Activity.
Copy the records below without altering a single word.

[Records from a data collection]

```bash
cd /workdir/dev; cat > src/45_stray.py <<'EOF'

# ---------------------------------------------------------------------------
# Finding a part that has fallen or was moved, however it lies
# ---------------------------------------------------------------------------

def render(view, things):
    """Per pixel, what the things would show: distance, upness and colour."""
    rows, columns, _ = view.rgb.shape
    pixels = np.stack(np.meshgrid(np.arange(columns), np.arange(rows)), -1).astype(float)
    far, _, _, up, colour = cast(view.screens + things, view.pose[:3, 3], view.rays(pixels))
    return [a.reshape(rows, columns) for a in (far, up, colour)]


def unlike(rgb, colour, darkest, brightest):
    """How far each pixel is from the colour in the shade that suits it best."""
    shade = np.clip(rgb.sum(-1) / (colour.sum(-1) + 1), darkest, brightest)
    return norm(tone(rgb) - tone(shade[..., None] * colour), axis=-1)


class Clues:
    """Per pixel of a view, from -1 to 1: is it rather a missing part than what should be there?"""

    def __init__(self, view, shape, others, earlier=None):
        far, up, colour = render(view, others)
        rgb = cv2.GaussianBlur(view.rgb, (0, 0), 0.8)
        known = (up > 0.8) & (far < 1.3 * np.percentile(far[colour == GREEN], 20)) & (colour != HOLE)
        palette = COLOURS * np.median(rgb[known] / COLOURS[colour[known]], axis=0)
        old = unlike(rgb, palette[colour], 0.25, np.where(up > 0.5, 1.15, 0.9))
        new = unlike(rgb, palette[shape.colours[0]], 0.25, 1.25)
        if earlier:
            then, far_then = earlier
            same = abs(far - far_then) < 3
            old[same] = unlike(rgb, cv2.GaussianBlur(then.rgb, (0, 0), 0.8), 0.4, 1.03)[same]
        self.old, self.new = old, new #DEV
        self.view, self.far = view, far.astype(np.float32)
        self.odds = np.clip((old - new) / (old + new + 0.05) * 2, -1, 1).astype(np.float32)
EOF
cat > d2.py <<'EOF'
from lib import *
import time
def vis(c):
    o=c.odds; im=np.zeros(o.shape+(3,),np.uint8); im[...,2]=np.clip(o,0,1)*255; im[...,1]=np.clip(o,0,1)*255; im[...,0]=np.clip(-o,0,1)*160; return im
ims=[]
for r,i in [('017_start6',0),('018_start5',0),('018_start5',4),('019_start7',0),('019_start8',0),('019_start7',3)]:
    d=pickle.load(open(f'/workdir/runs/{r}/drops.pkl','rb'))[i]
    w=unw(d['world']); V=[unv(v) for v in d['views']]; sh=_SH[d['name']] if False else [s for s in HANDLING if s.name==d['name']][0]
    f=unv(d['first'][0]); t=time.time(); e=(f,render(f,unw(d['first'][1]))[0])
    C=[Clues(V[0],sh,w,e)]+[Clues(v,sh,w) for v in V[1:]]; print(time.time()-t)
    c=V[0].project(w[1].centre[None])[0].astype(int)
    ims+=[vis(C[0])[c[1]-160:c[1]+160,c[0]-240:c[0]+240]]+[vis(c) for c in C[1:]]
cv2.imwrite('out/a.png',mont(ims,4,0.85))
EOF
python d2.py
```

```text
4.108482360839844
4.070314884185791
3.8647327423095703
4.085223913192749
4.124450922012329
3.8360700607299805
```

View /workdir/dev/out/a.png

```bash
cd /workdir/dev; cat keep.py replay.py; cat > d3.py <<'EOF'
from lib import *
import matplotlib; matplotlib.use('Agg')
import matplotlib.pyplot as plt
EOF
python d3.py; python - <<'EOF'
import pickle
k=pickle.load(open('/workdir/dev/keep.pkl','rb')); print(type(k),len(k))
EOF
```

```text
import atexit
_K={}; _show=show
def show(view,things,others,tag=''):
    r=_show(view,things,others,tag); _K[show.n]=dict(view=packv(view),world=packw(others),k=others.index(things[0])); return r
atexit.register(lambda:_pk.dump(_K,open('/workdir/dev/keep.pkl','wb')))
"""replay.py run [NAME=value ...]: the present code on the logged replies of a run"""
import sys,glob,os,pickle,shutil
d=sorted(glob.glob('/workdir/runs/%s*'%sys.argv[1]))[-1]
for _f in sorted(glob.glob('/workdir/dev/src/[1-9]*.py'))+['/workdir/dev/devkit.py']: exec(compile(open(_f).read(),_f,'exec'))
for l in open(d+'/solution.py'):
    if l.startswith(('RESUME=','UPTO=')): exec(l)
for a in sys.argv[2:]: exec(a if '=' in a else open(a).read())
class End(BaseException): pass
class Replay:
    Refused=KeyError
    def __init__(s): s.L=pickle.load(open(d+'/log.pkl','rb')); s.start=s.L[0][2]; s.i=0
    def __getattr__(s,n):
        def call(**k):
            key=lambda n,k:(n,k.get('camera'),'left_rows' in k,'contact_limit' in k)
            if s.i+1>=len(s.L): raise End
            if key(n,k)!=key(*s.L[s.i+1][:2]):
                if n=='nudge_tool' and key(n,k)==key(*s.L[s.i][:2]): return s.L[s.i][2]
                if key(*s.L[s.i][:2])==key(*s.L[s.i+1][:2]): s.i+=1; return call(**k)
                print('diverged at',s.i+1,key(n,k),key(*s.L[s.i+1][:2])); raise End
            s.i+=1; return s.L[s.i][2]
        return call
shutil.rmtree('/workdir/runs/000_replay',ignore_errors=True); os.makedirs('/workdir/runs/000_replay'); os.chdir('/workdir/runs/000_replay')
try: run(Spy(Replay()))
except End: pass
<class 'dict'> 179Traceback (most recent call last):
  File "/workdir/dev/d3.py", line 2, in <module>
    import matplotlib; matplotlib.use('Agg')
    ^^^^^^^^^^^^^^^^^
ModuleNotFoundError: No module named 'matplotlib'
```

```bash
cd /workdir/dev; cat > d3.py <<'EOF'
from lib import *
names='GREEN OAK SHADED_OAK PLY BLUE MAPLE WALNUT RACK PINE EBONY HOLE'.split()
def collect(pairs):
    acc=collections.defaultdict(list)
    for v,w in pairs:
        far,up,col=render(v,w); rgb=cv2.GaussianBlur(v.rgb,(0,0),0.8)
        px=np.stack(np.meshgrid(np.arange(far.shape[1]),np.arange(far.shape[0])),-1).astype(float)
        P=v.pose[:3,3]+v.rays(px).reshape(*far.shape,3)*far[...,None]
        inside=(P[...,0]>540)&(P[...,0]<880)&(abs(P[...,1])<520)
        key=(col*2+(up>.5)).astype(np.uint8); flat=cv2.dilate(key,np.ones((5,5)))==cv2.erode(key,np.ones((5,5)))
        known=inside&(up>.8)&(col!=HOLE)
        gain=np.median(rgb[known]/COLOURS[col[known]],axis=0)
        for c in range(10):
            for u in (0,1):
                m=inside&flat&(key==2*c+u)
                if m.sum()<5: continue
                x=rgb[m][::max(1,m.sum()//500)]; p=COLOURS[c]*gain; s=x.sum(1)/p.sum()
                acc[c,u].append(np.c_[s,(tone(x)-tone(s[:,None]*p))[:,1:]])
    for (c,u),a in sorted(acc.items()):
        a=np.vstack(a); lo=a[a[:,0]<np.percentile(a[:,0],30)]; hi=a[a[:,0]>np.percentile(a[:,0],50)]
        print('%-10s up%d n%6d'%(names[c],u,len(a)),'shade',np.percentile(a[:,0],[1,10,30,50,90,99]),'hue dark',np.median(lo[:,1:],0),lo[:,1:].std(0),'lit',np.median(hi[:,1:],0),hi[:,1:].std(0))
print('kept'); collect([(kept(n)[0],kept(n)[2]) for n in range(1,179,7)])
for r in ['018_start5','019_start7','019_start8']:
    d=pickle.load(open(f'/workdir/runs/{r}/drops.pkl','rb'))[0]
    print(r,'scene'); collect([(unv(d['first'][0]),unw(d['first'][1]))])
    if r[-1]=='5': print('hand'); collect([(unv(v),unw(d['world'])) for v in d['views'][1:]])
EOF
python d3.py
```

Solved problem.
```bash
cd /workdir/dev; cat > src/45_stray.py <<'EOF'

# ---------------------------------------------------------------------------
# Finding a part that has fallen or was moved, however it lies
# ---------------------------------------------------------------------------

def render(view, things):
    """Per pixel, what the things would show: distance, upness and colour."""
    rows, columns, _ = view.rgb.shape
    pixels = np.stack(np.meshgrid(np.arange(columns), np.arange(rows)), -1).astype(float)
    far, _, _, up, colour = cast(view.screens + things, view.pose[:3, 3], view.rays(pixels))
    return [a.reshape(rows, columns) for a in (far, up, colour)]


def unlike(rgb, colour, darkest, brightest):
    """How far each pixel is from the colour in the shade that suits it best."""
    shade = np.clip(rgb.sum(-1) / (colour.sum(-1) + 1), darkest, brightest)
    return norm(tone(rgb) - tone(shade[..., None] * colour), axis=-1)


class Clues:
    """Per pixel of a view, from -1 to 1: is it rather a missing part than what should be there?"""

    def __init__(self, view, shape, others, earlier=None):
        far, up, colour = render(view, others)
        rgb = cv2.GaussianBlur(view.rgb, (0, 0), 0.8)
        known = (up > 0.8) & (far < 1.3 * np.percentile(far[colour == GREEN], 20)) & (colour != HOLE)
        palette = COLOURS * np.median(rgb[known] / COLOURS[colour[known]], axis=0)
        old = unlike(rgb, palette[colour], 0.25, np.where(up > 0.5, 1.15, 0.9))
        new = unlike(rgb, palette[shape.colours[0]], 0.25, 1.25)
        if earlier:
            then, far_then = earlier
            same = abs(far - far_then) < 3
            old[same] = unlike(rgb, cv2.GaussianBlur(then.rgb, (0, 0), 0.8), 0.4, 1.03)[same]
        self.old, self.new = old, new #DEV
        self.view, self.far = view, far.astype(np.float32)
        self.odds = np.clip((old - new) / (old + new + 0.05) * 2, -1, 1).astype(np.float32)
EOF
cat > d2.py <<'EOF'
from lib import *
import time
def vis(c):
    o=c.odds; im=np.zeros(o.shape+(3,),np.uint8); im[...,2]=np.clip(o,0,1)*255; im[...,1]=np.clip(o,0,1)*255; im[...,0]=np.clip(-o,0,1)*160; return im
ims=[]
for r,i in [('017_start6',0),('018_start5',0),('018_start5',4),('019_start7',0),('019_start8',0),('019_start7',3)]:
    d=pickle.load(open(f'/workdir/runs/{r}/drops.pkl','rb'))[i]
    w=unw(d['world']); V=[unv(v) for v in d['views']]; sh=_SH[d['name']] if False else [s for s in HANDLING if s.name==d['name']][0]
    f=unv(d['first'][0]); t=time.time(); e=(f,render(f,unw(d['first'][1]))[0])
    C=[Clues(V[0],sh,w,e)]+[Clues(v,sh,w) for v in V[1:]]; print(time.time()-t)
    c=V[0].project(w[1].centre[None])[0].astype(int)
    ims+=[vis(C[0])[c[1]-160:c[1]+160,c[0]-240:c[0]+240]]+[vis(c) for c in C[1:]]
cv2.imwrite('out/a.png',mont(ims,4,0.85))
EOF
python d2.py
```

```text
4.108482360839844
4.070314884185791
3.8647327423095703
4.085223913192749
4.124450922012329
3.8360700607299805
```

View /workdir/dev/out/a.png

```bash
cd /workdir/dev; cat keep.py replay.py; cat > d3.py <<'EOF'
from lib import *
import matplotlib; matplotlib.use('Agg')
import matplotlib.pyplot as plt
EOF
python d3.py; python - <<'EOF'
import pickle
k=pickle.load(open('/workdir/dev/keep.pkl','rb')); print(type(k),len(k))
EOF
```

```text
import atexit
_K={}; _show=show
def show(view,things,others,tag=''):
    r=_show(view,things,others,tag); _K[show.n]=dict(view=packv(view),world=packw(others),k=others.index(things[0])); return r
atexit.register(lambda:_pk.dump(_K,open('/workdir/dev/keep.pkl','wb')))
"""replay.py run [NAME=value ...]: the present code on the logged replies of a run"""
import sys,glob,os,pickle,shutil
d=sorted(glob.glob('/workdir/runs/%s*'%sys.argv[1]))[-1]
for _f in sorted(glob.glob('/workdir/dev/src/[1-9]*.py'))+['/workdir/dev/devkit.py']: exec(compile(open(_f).read(),_f,'exec'))
for l in open(d+'/solution.py'):
    if l.startswith(('RESUME=','UPTO=')): exec(l)
for a in sys.argv[2:]: exec(a if '=' in a else open(a).read())
class End(BaseException): pass
class Replay:
    Refused=KeyError
    def __init__(s): s.L=pickle.load(open(d+'/log.pkl','rb')); s.start=s.L[0][2]; s.i=0
    def __getattr__(s,n):
        def call(**k):
            key=lambda n,k:(n,k.get('camera'),'left_rows' in k,'contact_limit' in k)
            if s.i+1>=len(s.L): raise End
            if key(n,k)!=key(*s.L[s.i+1][:2]):
                if n=='nudge_tool' and key(n,k)==key(*s.L[s.i][:2]): return s.L[s.i][2]
                if key(*s.L[s.i][:2])==key(*s.L[s.i+1][:2]): s.i+=1; return call(**k)
                print('diverged at',s.i+1,key(n,k),key(*s.L[s.i+1][:2])); raise End
            s.i+=1; return s.L[s.i][2]
        return call
shutil.rmtree('/workdir/runs/000_replay',ignore_errors=True); os.makedirs('/workdir/runs/000_replay'); os.chdir('/workdir/runs/000_replay')
try: run(Spy(Replay()))
except End: pass
<class 'dict'> 179Traceback (most recent call last):
  File "/workdir/dev/d3.py", line 2, in <module>
    import matplotlib; matplotlib.use('Agg')
    ^^^^^^^^^^^^^^^^^
ModuleNotFoundError: No module named 'matplotlib'
```

```bash
cd /workdir/dev; cat > d3.py <<'EOF'
from lib import *
names='GREEN OAK SHADED_OAK PLY BLUE MAPLE WALNUT RACK PINE EBONY HOLE'.split()
def collect(pairs):
    acc=collections.defaultdict(list)
    for v,w in pairs:
        far,up,col=render(v,w); rgb=cv2.GaussianBlur(v.rgb,(0,0),0.8)
        px=np.stack(np.meshgrid(np.arange(far.shape[1]),np.arange(far.shape[0])),-1).astype(float)
        P=v.pose[:3,3]+v.rays(px).reshape(*far.shape,3)*far[...,None]
        inside=(P[...,0]>540)&(P[...,0]<880)&(abs(P[...,1])<520)
        key=(col*2+(up>.5)).astype(np.uint8); flat=cv2.dilate(key,np.ones((5,5)))==cv2.erode(key,np.ones((5,5)))
        known=inside&(up>.8)&(col!=HOLE)
        gain=np.median(rgb[known]/COLOURS[col[known]],axis=0)
        for c in range(10):
            for u in (0,1):
                m=inside&flat&(key==2*c+u)
                if m.sum()<5: continue
                x=rgb[m][::max(1,m.sum()//500)]; p=COLOURS[c]*gain; s=x.sum(1)/p.sum()
                acc[c,u].append(np.c_[s,(tone(x)-tone(s[:,None]*p))[:,1:]])
    for (c,u),a in sorted(acc.items()):
        a=np.vstack(a); lo=a[a[:,0]<np.percentile(a[:,0],30)]; hi=a[a[:,0]>np.percentile(a[:,0],50)]
        print('%-10s up%d n%6d'%(names[c],u,len(a)),'shade',np.percentile(a[:,0],[1,10,30,50,90,99]),'hue dark',np.median(lo[:,1:],0),lo[:,1:].std(0),'lit',np.median(hi[:,1:],0),hi[:,1:].std(0))
print('kept'); collect([(kept(n)[0],kept(n)[2]) for n in range(1,179,7)])
for r in ['018_start5','019_start7','019_start8']:
    d=pickle.load(open(f'/workdir/runs/{r}/drops.pkl','rb'))[0]
    print(r,'scene'); collect([(unv(d['first'][0]),unw(d['first'][1]))])
    if r[-1]=='5': print('hand'); collect([(unv(v),unw(d['world'])) for v in d['views'][1:]])
EOF
python d3.py
```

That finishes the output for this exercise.